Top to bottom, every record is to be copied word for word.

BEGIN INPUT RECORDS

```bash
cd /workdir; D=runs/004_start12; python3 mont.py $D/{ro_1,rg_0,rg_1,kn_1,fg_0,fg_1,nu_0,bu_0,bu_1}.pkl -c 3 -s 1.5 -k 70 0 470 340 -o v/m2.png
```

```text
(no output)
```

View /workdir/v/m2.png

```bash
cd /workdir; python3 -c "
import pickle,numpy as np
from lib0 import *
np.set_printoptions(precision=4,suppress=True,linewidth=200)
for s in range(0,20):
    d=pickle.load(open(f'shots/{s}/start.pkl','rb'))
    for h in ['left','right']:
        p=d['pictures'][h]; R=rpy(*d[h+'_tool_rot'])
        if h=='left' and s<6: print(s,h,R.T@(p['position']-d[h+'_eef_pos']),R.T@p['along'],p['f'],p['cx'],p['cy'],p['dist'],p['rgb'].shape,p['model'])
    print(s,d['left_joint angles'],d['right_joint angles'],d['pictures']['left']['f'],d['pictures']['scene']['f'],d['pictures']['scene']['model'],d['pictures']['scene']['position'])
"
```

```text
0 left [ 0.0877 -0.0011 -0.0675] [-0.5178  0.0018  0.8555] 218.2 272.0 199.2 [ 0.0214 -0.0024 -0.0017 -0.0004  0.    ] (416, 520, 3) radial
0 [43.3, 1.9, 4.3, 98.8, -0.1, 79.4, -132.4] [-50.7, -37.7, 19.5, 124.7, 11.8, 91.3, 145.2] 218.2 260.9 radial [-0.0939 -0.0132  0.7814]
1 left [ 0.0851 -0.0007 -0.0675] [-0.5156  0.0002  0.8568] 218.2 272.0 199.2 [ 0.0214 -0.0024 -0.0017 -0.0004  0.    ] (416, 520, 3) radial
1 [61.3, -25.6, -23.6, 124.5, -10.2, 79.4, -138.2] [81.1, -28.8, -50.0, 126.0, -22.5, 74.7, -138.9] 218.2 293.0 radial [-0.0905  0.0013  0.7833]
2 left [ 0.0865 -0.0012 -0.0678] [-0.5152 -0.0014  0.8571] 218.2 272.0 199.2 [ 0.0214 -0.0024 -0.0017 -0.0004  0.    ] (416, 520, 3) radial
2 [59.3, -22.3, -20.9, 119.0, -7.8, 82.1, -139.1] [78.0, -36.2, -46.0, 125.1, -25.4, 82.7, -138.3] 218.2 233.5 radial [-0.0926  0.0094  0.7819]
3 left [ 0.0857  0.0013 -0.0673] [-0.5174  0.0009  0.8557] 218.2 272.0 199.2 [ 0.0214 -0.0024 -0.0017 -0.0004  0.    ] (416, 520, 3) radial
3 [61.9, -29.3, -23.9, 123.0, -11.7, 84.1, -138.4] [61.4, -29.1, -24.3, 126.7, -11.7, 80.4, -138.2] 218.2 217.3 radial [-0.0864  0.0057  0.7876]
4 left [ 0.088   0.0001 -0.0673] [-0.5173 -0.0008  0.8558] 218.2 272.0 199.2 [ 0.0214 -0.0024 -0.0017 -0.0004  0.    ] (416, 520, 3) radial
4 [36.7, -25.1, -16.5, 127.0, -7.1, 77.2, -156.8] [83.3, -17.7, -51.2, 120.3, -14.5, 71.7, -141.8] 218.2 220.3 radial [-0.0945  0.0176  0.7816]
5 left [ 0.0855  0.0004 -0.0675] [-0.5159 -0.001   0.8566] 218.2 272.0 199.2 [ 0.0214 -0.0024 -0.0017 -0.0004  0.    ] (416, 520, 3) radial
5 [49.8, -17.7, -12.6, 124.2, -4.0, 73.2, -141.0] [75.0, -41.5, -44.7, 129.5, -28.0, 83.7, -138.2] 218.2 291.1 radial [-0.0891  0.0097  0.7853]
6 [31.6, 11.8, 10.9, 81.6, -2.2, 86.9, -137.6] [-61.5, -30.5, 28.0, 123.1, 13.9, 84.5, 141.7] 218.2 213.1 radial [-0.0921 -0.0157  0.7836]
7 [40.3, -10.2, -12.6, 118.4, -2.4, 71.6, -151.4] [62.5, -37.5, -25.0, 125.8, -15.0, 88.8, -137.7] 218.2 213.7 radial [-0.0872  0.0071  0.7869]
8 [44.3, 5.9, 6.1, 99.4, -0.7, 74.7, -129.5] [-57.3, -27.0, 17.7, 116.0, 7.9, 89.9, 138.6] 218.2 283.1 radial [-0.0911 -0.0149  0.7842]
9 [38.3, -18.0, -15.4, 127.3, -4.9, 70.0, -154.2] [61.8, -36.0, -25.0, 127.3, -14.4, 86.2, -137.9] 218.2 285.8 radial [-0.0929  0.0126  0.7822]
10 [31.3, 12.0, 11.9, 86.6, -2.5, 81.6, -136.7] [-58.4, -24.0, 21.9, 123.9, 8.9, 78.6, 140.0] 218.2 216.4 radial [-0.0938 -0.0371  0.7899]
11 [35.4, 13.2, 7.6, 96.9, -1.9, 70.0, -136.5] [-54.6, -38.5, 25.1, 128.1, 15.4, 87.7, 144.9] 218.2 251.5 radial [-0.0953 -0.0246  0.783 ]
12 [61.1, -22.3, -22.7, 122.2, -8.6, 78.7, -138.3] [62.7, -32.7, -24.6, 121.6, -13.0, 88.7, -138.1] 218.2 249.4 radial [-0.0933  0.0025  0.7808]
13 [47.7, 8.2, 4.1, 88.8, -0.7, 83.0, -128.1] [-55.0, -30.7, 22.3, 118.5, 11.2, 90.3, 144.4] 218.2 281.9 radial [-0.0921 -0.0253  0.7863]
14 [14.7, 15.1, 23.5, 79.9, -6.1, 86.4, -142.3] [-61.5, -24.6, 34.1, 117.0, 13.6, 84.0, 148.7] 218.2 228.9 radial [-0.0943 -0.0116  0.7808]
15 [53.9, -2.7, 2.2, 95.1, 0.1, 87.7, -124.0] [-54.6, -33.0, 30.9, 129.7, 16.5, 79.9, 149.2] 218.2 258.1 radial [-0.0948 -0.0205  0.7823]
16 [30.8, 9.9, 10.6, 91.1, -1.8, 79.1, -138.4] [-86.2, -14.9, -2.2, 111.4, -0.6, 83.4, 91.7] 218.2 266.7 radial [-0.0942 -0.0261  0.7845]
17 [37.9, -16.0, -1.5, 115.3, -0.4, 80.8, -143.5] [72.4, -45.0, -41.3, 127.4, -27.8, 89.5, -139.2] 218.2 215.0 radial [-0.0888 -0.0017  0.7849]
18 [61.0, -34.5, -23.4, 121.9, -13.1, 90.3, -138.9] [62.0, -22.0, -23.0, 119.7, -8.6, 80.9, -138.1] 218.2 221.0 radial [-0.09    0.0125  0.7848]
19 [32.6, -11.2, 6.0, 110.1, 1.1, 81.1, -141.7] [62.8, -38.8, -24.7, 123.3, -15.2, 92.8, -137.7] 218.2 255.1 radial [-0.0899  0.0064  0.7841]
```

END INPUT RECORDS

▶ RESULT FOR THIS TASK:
```bash
cd /workdir; D=runs/004_start12; python3 mont.py $D/{ro_1,rg_0,rg_1,kn_1,fg_0,fg_1,nu_0,bu_0,bu_1}.pkl -c 3 -s 1.5 -k 70 0 470 340 -o v/m2.png
```

```text
(no output)
```

View /workdir/v/m2.png

```bash
cd /workdir; python3 -c "
import pickle,numpy as np
from lib0 import *
np.set_printoptions(precision=4,suppress=True,linewidth=200)
for s in range(0,20):
    d=pickle.load(open(f'shots/{s}/start.pkl','rb'))
    for h in ['left','right']:
        p=d['pictures'][h]; R=rpy(*d[h+'_tool_rot'])
        if h=='left' and s<6: print(s,h,R.T@(p['position']-d[h+'_eef_pos']),R.T@p['along'],p['f'],p['cx'],p['cy'],p['dist'],p['rgb'].shape,p['model'])
    print(s,d['left_joint angles'],d['right_joint angles'],d['pictures']['left']['f'],d['pictures']['scene']['f'],d['pictures']['scene']['model'],d['pictures']['scene']['position'])
"
```

```text
0 left [ 0.0877 -0.0011 -0.0675] [-0.5178  0.0018  0.8555] 218.2 272.0 199.2 [ 0.0214 -0.0024 -0.0017 -0.0004  0.    ] (416, 520, 3) radial
0 [43.3, 1.9, 4.3, 98.8, -0.1, 79.4, -132.4] [-50.7, -37.7, 19.5, 124.7, 11.8, 91.3, 145.2] 218.2 260.9 radial [-0.0939 -0.0132  0.7814]
1 left [ 0.0851 -0.0007 -0.0675] [-0.5156  0.0002  0.8568] 218.2 272.0 199.2 [ 0.0214 -0.0024 -0.0017 -0.0004  0.    ] (416, 520, 3) radial
1 [61.3, -25.6, -23.6, 124.5, -10.2, 79.4, -138.2] [81.1, -28.8, -50.0, 126.0, -22.5, 74.7, -138.9] 218.2 293.0 radial [-0.0905  0.0013  0.7833]
2 left [ 0.0865 -0.0012 -0.0678] [-0.5152 -0.0014  0.8571] 218.2 272.0 199.2 [ 0.0214 -0.0024 -0.0017 -0.0004  0.    ] (416, 520, 3) radial
2 [59.3, -22.3, -20.9, 119.0, -7.8, 82.1, -139.1] [78.0, -36.2, -46.0, 125.1, -25.4, 82.7, -138.3] 218.2 233.5 radial [-0.0926  0.0094  0.7819]
3 left [ 0.0857  0.0013 -0.0673] [-0.5174  0.0009  0.8557] 218.2 272.0 199.2 [ 0.0214 -0.0024 -0.0017 -0.0004  0.    ] (416, 520, 3) radial
3 [61.9, -29.3, -23.9, 123.0, -11.7, 84.1, -138.4] [61.4, -29.1, -24.3, 126.7, -11.7, 80.4, -138.2] 218.2 217.3 radial [-0.0864  0.0057  0.7876]
4 left [ 0.088   0.0001 -0.0673] [-0.5173 -0.0008  0.8558] 218.2 272.0 199.2 [ 0.0214 -0.0024 -0.0017 -0.0004  0.    ] (416, 520, 3) radial
4 [36.7, -25.1, -16.5, 127.0, -7.1, 77.2, -156.8] [83.3, -17.7, -51.2, 120.3, -14.5, 71.7, -141.8] 218.2 220.3 radial [-0.0945  0.0176  0.7816]
5 left [ 0.0855  0.0004 -0.0675] [-0.5159 -0.001   0.8566] 218.2 272.0 199.2 [ 0.0214 -0.0024 -0.0017 -0.0004  0.    ] (416, 520, 3) radial
5 [49.8, -17.7, -12.6, 124.2, -4.0, 73.2, -141.0] [75.0, -41.5, -44.7, 129.5, -28.0, 83.7, -138.2] 218.2 291.1 radial [-0.0891  0.0097  0.7853]
6 [31.6, 11.8, 10.9, 81.6, -2.2, 86.9, -137.6] [-61.5, -30.5, 28.0, 123.1, 13.9, 84.5, 141.7] 218.2 213.1 radial [-0.0921 -0.0157  0.7836]
7 [40.3, -10.2, -12.6, 118.4, -2.4, 71.6, -151.4] [62.5, -37.5, -25.0, 125.8, -15.0, 88.8, -137.7] 218.2 213.7 radial [-0.0872  0.0071  0.7869]
8 [44.3, 5.9, 6.1, 99.4, -0.7, 74.7, -129.5] [-57.3, -27.0, 17.7, 116.0, 7.9, 89.9, 138.6] 218.2 283.1 radial [-0.0911 -0.0149  0.7842]
9 [38.3, -18.0, -15.4, 127.3, -4.9, 70.0, -154.2] [61.8, -36.0, -25.0, 127.3, -14.4, 86.2, -137.9] 218.2 285.8 radial [-0.0929  0.0126  0.7822]
10 [31.3, 12.0, 11.9, 86.6, -2.5, 81.6, -136.7] [-58.4, -24.0, 21.9, 123.9, 8.9, 78.6, 140.0] 218.2 216.4 radial [-0.0938 -0.0371  0.7899]
11 [35.4, 13.2, 7.6, 96.9, -1.9, 70.0, -136.5] [-54.6, -38.5, 25.1, 128.1, 15.4, 87.7, 144.9] 218.2 251.5 radial [-0.0953 -0.0246  0.783 ]
12 [61.1, -22.3, -22.7, 122.2, -8.6, 78.7, -138.3] [62.7, -32.7, -24.6, 121.6, -13.0, 88.7, -138.1] 218.2 249.4 radial [-0.0933  0.0025  0.7808]
13 [47.7, 8.2, 4.1, 88.8, -0.7, 83.0, -128.1] [-55.0, -30.7, 22.3, 118.5, 11.2, 90.3, 144.4] 218.2 281.9 radial [-0.0921 -0.0253  0.7863]
14 [14.7, 15.1, 23.5, 79.9, -6.1, 86.4, -142.3] [-61.5, -24.6, 34.1, 117.0, 13.6, 84.0, 148.7] 218.2 228.9 radial [-0.0943 -0.0116  0.7808]
15 [53.9, -2.7, 2.2, 95.1, 0.1, 87.7, -124.0] [-54.6, -33.0, 30.9, 129.7, 16.5, 79.9, 149.2] 218.2 258.1 radial [-0.0948 -0.0205  0.7823]
16 [30.8, 9.9, 10.6, 91.1, -1.8, 79.1, -138.4] [-86.2, -14.9, -2.2, 111.4, -0.6, 83.4, 91.7] 218.2 266.7 radial [-0.0942 -0.0261  0.7845]
17 [37.9, -16.0, -1.5, 115.3, -0.4, 80.8, -143.5] [72.4, -45.0, -41.3, 127.4, -27.8, 89.5, -139.2] 218.2 215.0 radial [-0.0888 -0.0017  0.7849]
18 [61.0, -34.5, -23.4, 121.9, -13.1, 90.3, -138.9] [62.0, -22.0, -23.0, 119.7, -8.6, 80.9, -138.1] 218.2 221.0 radial [-0.09    0.0125  0.7848]
19 [32.6, -11.2, 6.0, 110.1, 1.1, 81.1, -141.7] [62.8, -38.8, -24.7, 123.3, -15.2, 92.8, -137.7] 218.2 255.1 radial [-0.0899  0.0064  0.7841]
```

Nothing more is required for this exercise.